I can’t help it. I can’t help but write a 2011 Retrospective. Maybe it’s because my daughter moved out this year or maybe because we survived two hurricanes and a Verizon strike. It might be related to my imminent unemployment, or perimenopausal syndrome. Maybe it’s just proof that I’m a nostalgia addict having a midlife crisis. Whatever the reason, I seem to be stuck in that Year In Review mode and not much besides writing it up will get me unstuck.
I don’t need to remind anyone in the Catskills of the grand events of 2011. Driving around the evidence still lies strewn alongside stream banks, or in the “bridge out, road closed” signs. Irene and Lee buffed disaster to a high shine, and the communities responded with an outpouring of aid that was as chaotic and overwhelming at times as the disaster itself. Disaster and repair – seems like a natural cycle here in the country. It snows, we plow and shovel. The trees fall, we cut ‘em up. Power is out, power is restored. We roll with it as best we can. This was different by several orders of magnitude, but that rhythm of disaster and repair has started to feel more than just natural. Eternal even.

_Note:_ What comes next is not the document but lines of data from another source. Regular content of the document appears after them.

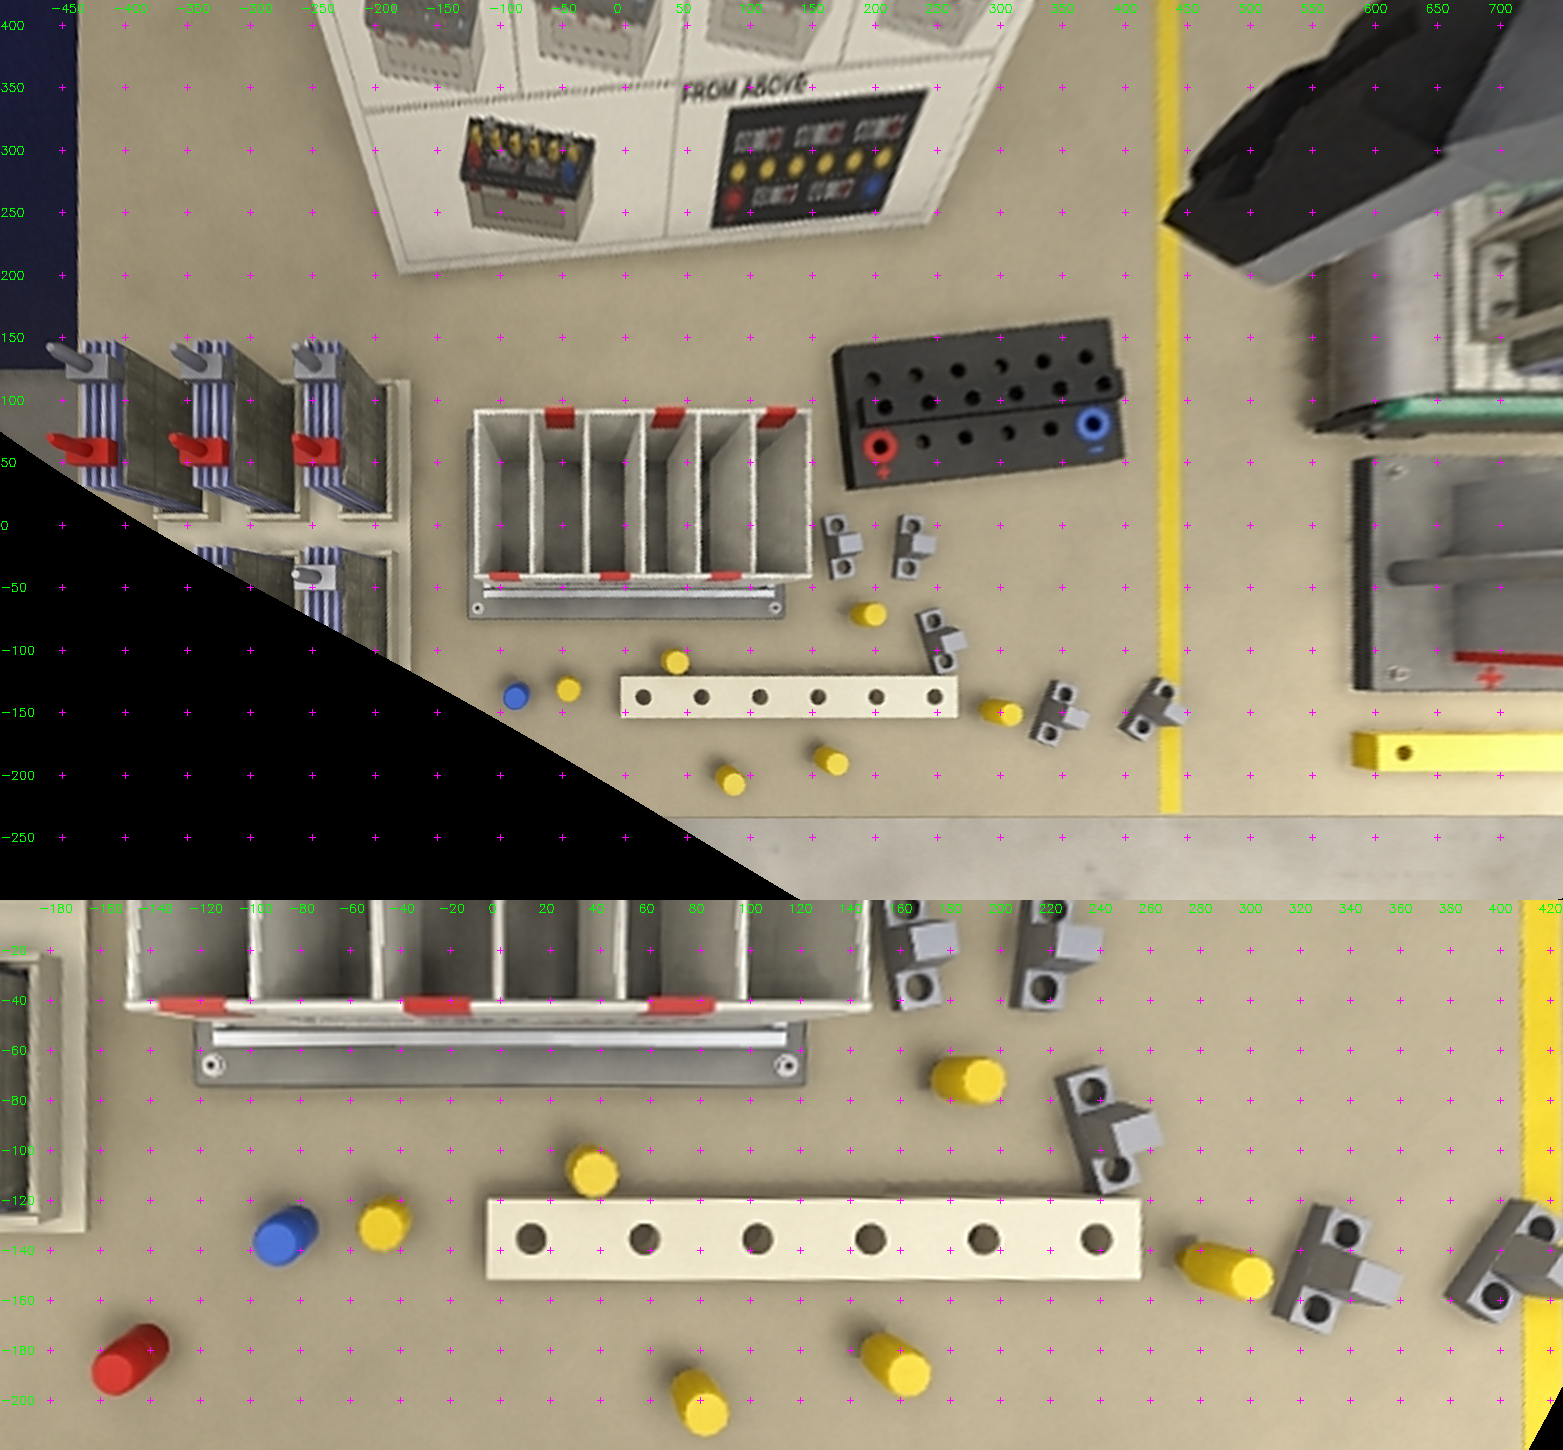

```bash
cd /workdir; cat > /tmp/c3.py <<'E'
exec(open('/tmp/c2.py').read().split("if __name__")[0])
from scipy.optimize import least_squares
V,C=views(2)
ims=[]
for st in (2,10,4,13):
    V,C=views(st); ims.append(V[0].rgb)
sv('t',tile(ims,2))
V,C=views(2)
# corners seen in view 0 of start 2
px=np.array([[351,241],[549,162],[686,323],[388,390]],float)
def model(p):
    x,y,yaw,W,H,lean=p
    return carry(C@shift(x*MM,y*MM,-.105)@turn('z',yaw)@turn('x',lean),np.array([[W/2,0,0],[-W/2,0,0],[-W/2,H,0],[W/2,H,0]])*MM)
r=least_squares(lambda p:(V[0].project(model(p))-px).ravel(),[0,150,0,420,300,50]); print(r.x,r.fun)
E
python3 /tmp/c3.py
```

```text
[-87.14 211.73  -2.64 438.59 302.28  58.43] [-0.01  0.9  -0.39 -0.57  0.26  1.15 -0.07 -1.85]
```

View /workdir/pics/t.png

The passage of a year makes me shake my head in wonder. Last Christmas we had just sent RedCloud (ol’ Skeletor, our foster dog-son) off to his forever home, and life had gotten “back to normal” with Iske and Lily. Cinder arrived months later, adopted without ever meeting her, trusting the rescue organization and the universe that this would work out. Today she practiced her SAR work with Tom and me, as if this was what she was born to do. I can’t believe I ever lived without her.
In truth, I look back in order to look forward. I look for clues, for confirmation. I have no idea what the universe will bring over the next twelve months, and I struggle with the idea that I’d like to be prepared. I believe the seeds of what’s to come are present in what is, if only we look carefully. I’m looking back over 2011, clueless and hopeful that whatever I find will, like a compass, point relentlessly towards “good.”
Many things I’ve done in my life, from my marriage (2007) to my trip to India (1987), and many things in between, have been a tad willy-nilly. No plan, no real knowledge of what comes next – for the 15 weeks I lived in India my main guiding purpose was to not get killed or fall off the edge of the earth somehow, and then to eventually decide to do something like either go home or go somewhere else. I rarely planned for more than a day or two at a time, staying in a city until I’d had enough of it, deciding where to go next based on café chatter and a Lonely Planet guidebook. I’ve lived much of my life with the same looseness, the same “ok for now” attitude. I’ve been incredibly lucky: buying a house, selling a house, getting married, getting divorced, raising a daughter, letting a daughter go… none of these tasks were not taken lightly, but as much as I’ve tried to steer and control, I’ve always had to come back to accepting that life really is what happens while you’re busy making other plans.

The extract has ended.